Initiated in 2008, the six-year CHILD study has so far recruited 50 pregnant mothers in Winnipeg to investigate the role of environmental exposures, infections, nutrition and genetics in the development of asthma and allergies. This birth cohort study, partly funded by the Canadian Institute of Health Research and AllerGen, the Allergy, Genes and Environmental research network (AllerGen NCE), is currently recruiting another 1,000 pregnant mothers in Winnipeg to further investigate environmental triggers as well as possible links between childhood asthma and risk factors such as maternal stress.

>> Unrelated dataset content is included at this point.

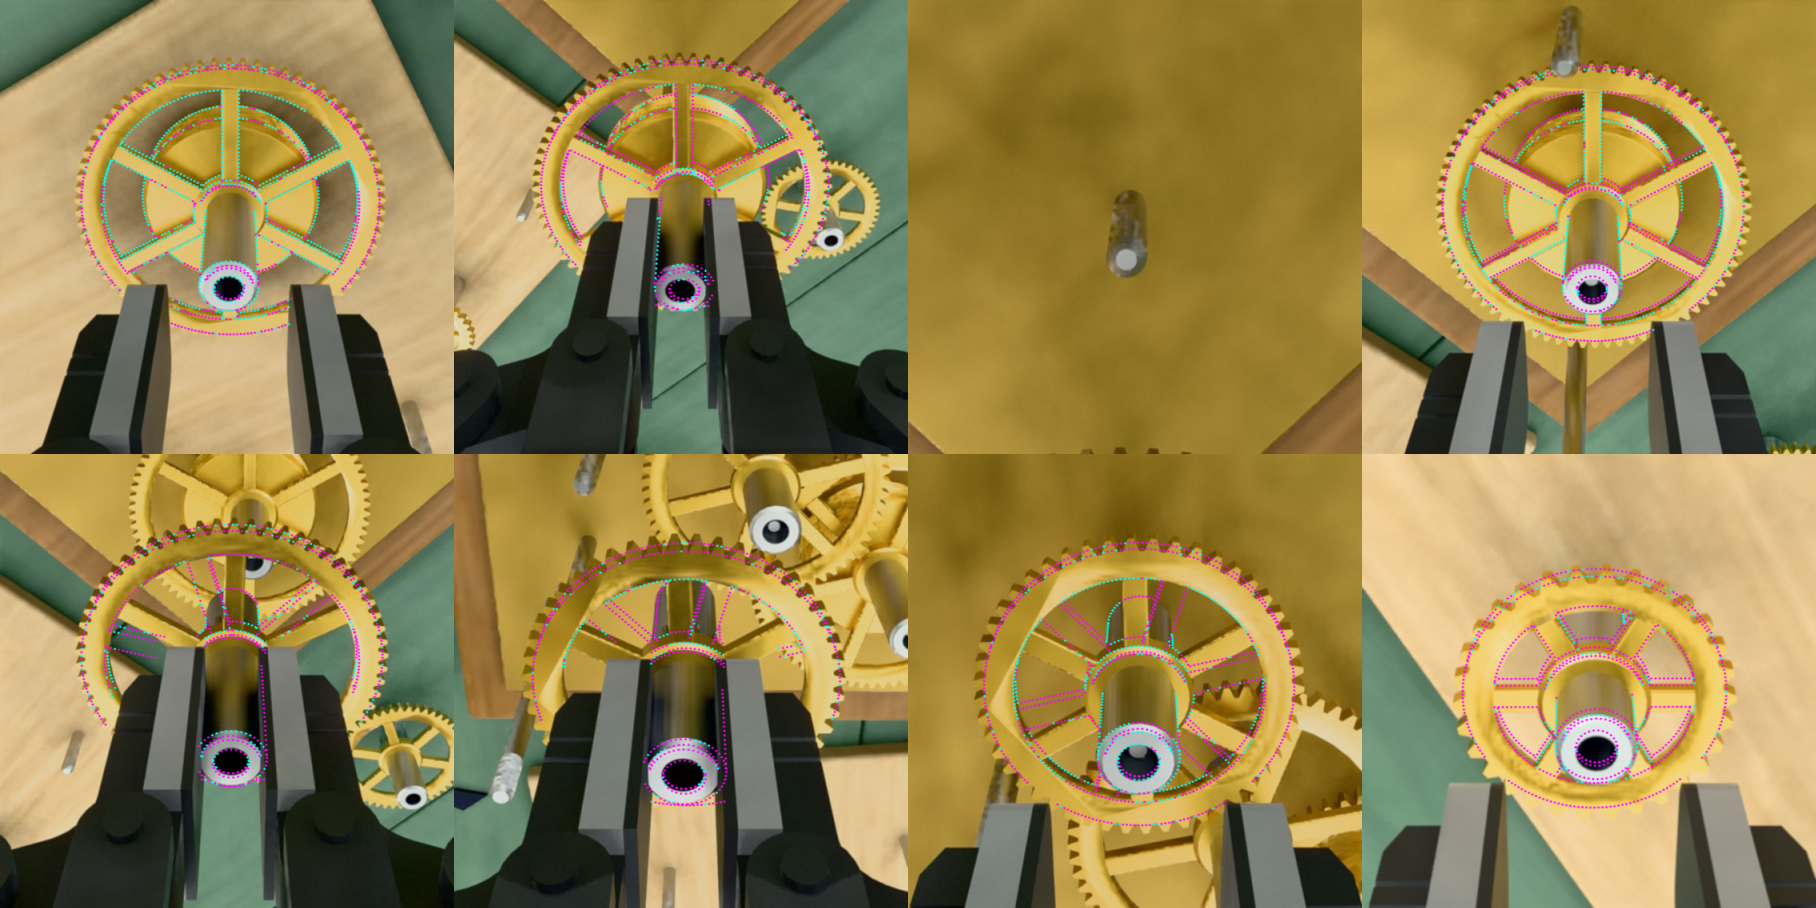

The mechanisms for how maternal distress causes asthma are not well understood. However, depressed mothers are more likely to smoke and less likely to breast feed which are associated with the development of asthma. The CHILD study will focus on checking a child’s health several times over their first few years of life. Researchers will record the pregnancy and delivery details and request a cord blood sample (which is normally discarded) for genetic and immune testing. The child’s home will be visited and studied as well. This information will help researchers understand why early allergen sensitization is a dominant risk factor for childhood asthma that persists into adult life, and why the loss of lung function appears to be established very early in childhood.
The Manitoba Institute of Child Health is the research division of The Children’s Hospital Foundation of Manitoba. The Institute is dedicated to excellence in pediatric research. At the Institute, more than 220 world-class pediatric medical researchers, technical staff, students and support staff are involved in over $8 million of research and clinical trial activities each year.